Why blockchain still matters
One of the core values of blockchain is its immutability. “Blockchain is a database that cannot be changed,” Radhakrishnan said. Adding a piece of data to the blockchain requires approval from all those participating in this database, and once added, it cannot be altered or removed. This ensures the reliability and accuracy of the data without a central entity changing the data to suit their needs.
While making an existing database into an immutable ledger remains possible, it would be challenging to create a system where consensus comes from multiple individuals, Radhakrishnan said. “You could do that, but that’s like creating blockchain from scratch. That’s like saying I could build my own cloud system.”
Zbyte believes using blockchain supports scalability from a price standpoint.
The company supports a multichain ecosystem to maximize user flexibility. “When you are creating a decentralized application on our platform, you can deploy in either a single chain or multiple chains, choosing between the lowest fees or the highest security, Radhakrishnan said. “You can pick and choose different blockchains for the use case you are looking at.”
Reassessing blockchain’s potential in pharma
Blockchain technology promises to make clinical trials more transparent and could safeguard against misconduct and errors in clinical research. One proof of concept study published in JMIR Medical Informatics found that blockchain has the potential to address common threats to clinical trial data integrity. That paper concluded that more technical work is required to develop “optimal models for participation in the system by its various stakeholders.”
There often is considerable paperwork to fill out and load into clinical management systems used by principal investigators in traditional clinical trials. For example, each patient encounter could require a new document to log efficacy, safety data, and other parameters. Ultimately, if the clinical trial is successful, such reports are provided to regulatory authorities.
The process is “very intransparent and inefficient,” Radhakrishnan said.
Blockchain-based systems could help drug companies record each data point in a clinical trial and get validation from a regulator reviewing an ultimate submission.
Similarly, blockchain could help compliance with quality requirements in drug manufacturing.
In the production process, every piece of equipment involved in drug manufacturing must work according to a set of predefined criteria approved by the FDA. Such data collection information on how a piece of equipment has been maintained and how it operates to ensure a drug production process meets quality standards.
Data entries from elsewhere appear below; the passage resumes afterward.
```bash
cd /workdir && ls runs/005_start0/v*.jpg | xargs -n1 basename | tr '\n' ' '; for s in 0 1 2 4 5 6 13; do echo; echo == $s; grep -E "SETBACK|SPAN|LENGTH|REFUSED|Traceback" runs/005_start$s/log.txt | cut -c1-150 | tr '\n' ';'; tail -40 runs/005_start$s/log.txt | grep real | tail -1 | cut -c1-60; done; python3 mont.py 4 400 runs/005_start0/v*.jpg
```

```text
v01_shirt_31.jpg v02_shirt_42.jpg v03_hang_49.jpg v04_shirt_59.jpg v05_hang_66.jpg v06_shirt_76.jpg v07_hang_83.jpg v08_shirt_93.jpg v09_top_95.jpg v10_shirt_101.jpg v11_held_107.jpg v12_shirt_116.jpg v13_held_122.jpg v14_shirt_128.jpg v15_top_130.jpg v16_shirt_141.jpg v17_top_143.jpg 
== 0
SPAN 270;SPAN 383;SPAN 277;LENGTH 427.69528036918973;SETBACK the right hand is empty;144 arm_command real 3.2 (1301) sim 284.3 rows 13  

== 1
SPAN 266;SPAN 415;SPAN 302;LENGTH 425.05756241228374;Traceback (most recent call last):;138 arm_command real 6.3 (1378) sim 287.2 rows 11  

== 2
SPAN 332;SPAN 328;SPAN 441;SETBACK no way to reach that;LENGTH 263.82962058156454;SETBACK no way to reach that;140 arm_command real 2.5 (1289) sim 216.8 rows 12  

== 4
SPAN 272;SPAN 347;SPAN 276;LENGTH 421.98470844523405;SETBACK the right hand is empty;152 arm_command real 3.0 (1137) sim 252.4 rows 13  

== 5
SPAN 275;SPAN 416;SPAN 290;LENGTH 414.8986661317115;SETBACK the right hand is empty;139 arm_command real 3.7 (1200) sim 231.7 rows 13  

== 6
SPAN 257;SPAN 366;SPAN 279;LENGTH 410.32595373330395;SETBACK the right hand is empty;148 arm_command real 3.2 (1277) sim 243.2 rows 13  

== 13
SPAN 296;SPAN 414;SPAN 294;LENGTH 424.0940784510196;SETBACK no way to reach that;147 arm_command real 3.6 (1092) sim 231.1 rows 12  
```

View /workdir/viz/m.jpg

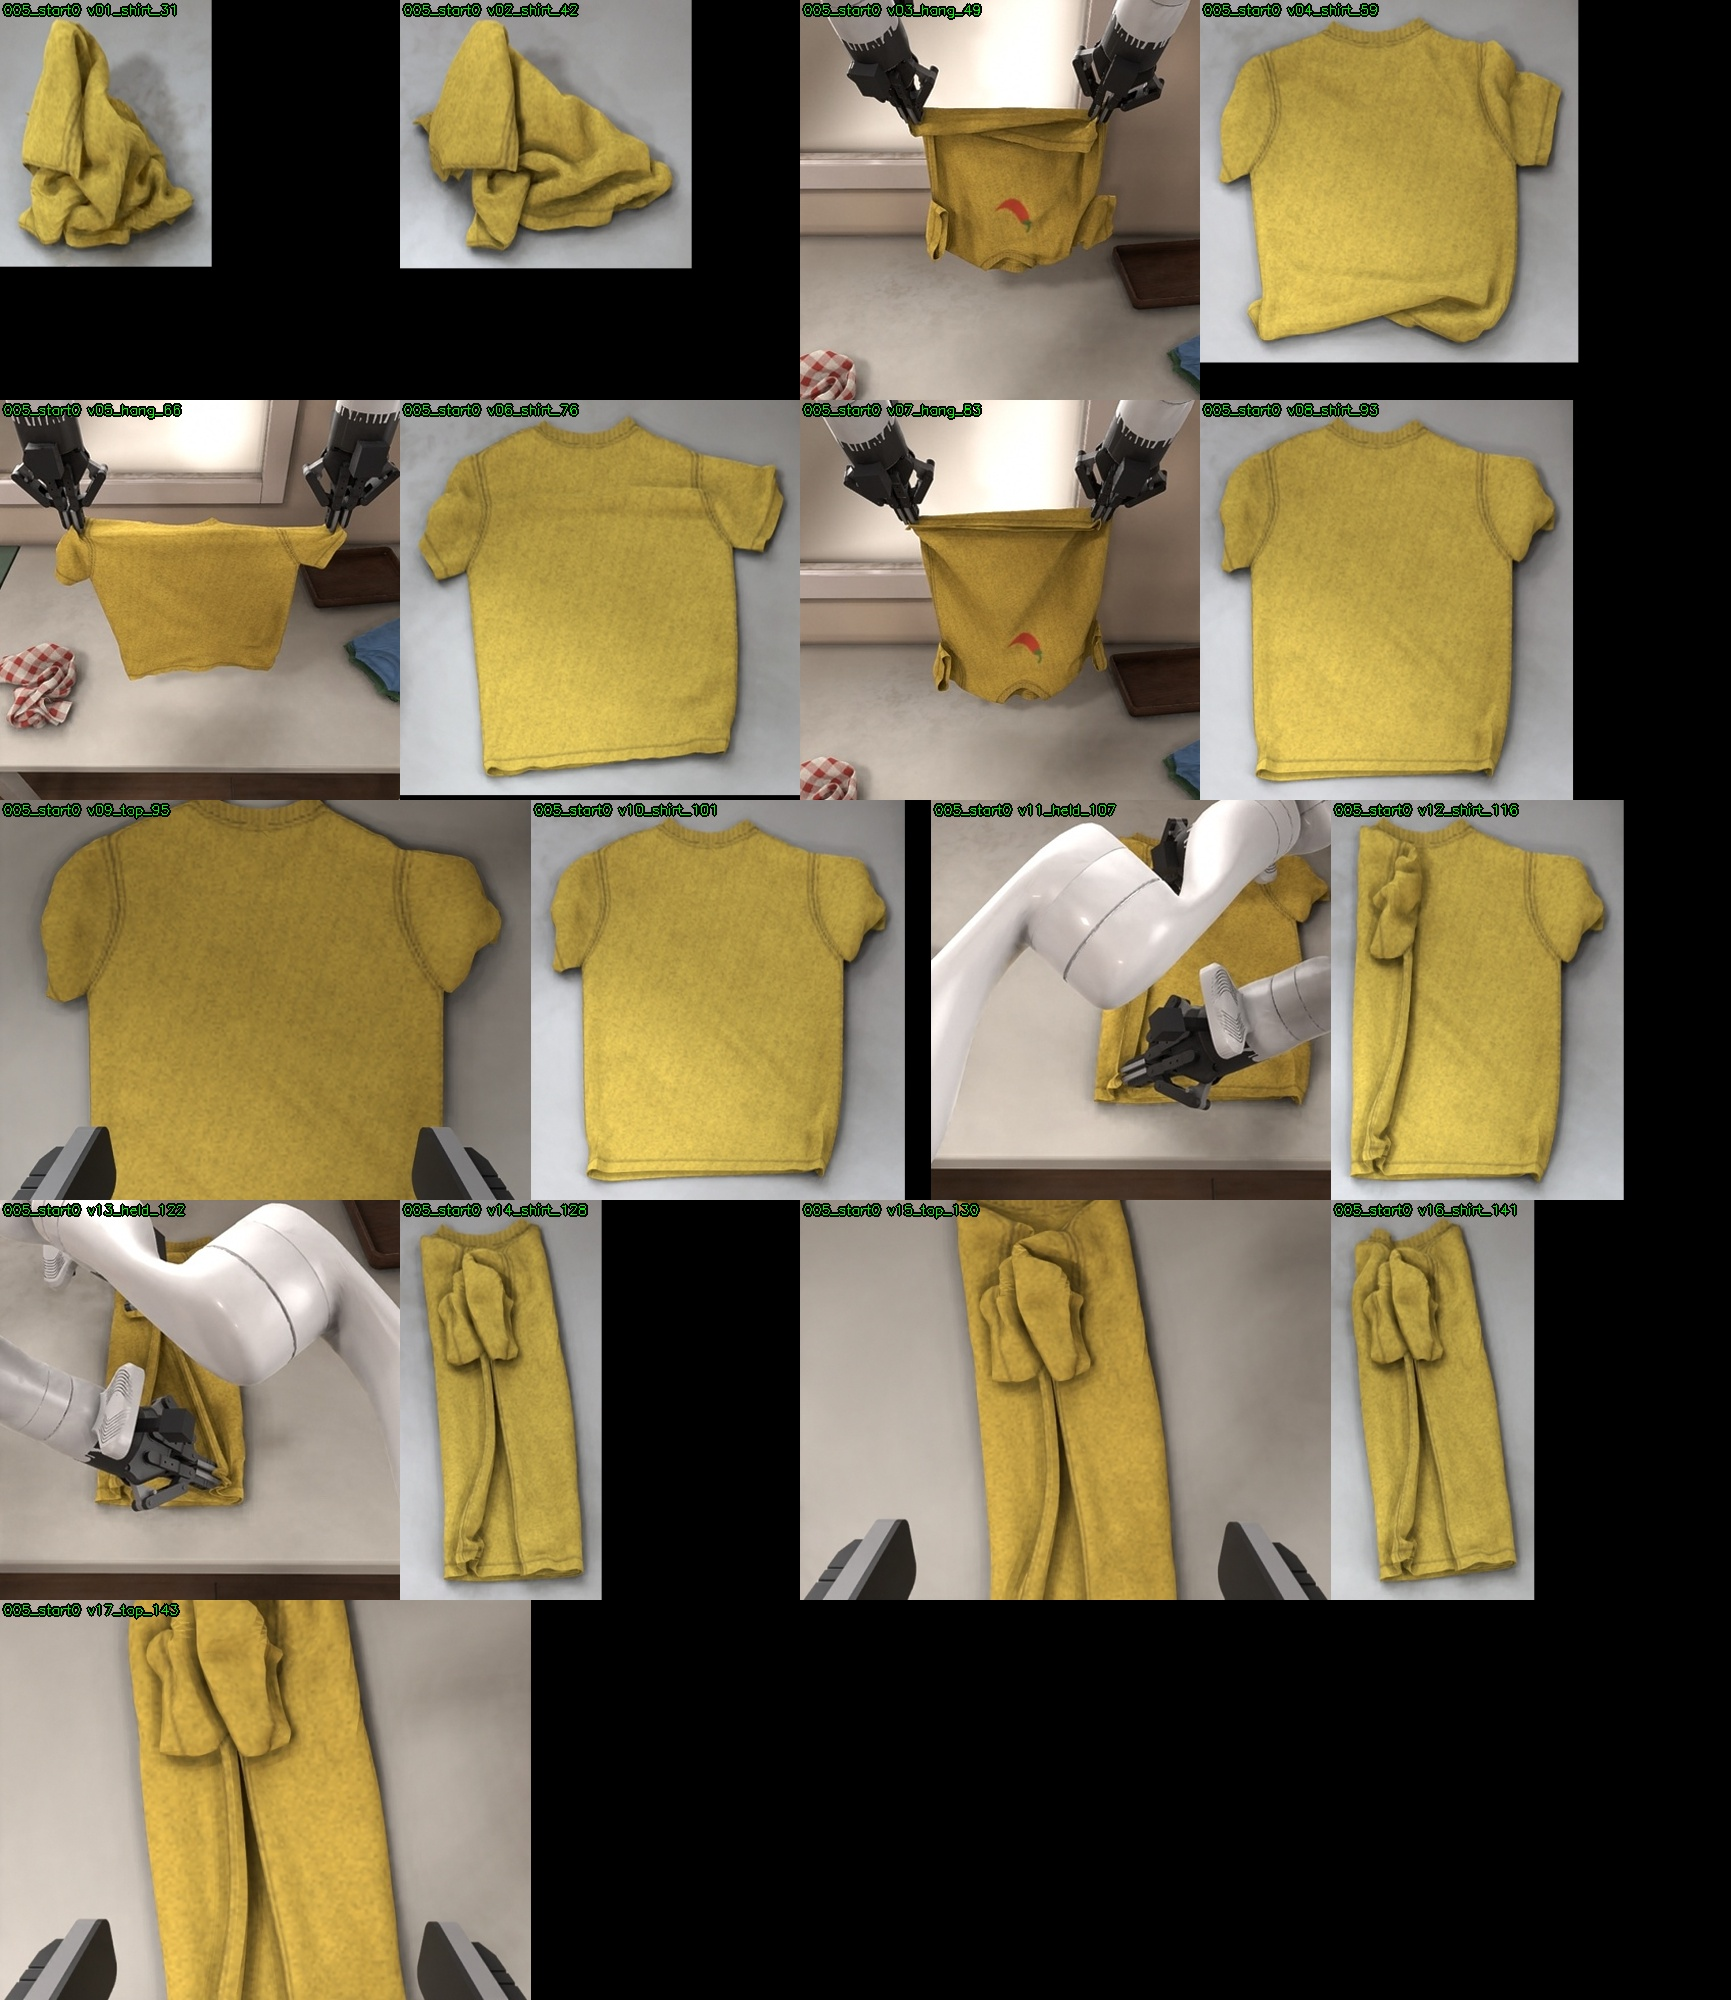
“Traditionally, all of that is done on paper or in expensive quality management software that is often hard to navigate,” Radhakrishnan said.
The FDA can review the data from such systems if there is a concern related to a recall or an audit. “Everything is recorded, even when the janitors clean the floors because, if they didn’t clean a certain day, that could change the quality standards for that batch process for that specific drug,” Radhakrishnan said.
Looking toward the future
While the pharmaceutical industry may have a budding interest blockchain, Radhakrishnan it remains uncertain whether the industry will favor a private or public blockchain. A private blockchain is controlled by a limited number of participants and can be more prone to security threats and requires more trust than a public blockchain, according to the Blockchain Council.
“Public blockchain is what zbyte is enabling to ensure that any information that the enterprises are willing to share to gain stakeholder trust can be viewed at any time by anyone without them having to worry about all the complexity that accompanies it,” Radhakrishnan said.
The industry observers should keep an eye on how blockchain evolves as the barriers to deploy the technology steadily reduce, Radhakrishnan said. “While blockchain offers the benefits of increased efficiency via automation, increased trust via the immutability, and the increase transparency to the entire ecosystem, from pharma companies to clinical trials to regulatory bodies to end consumers, it will be interesting to see how adoption moves forward,” he concluded.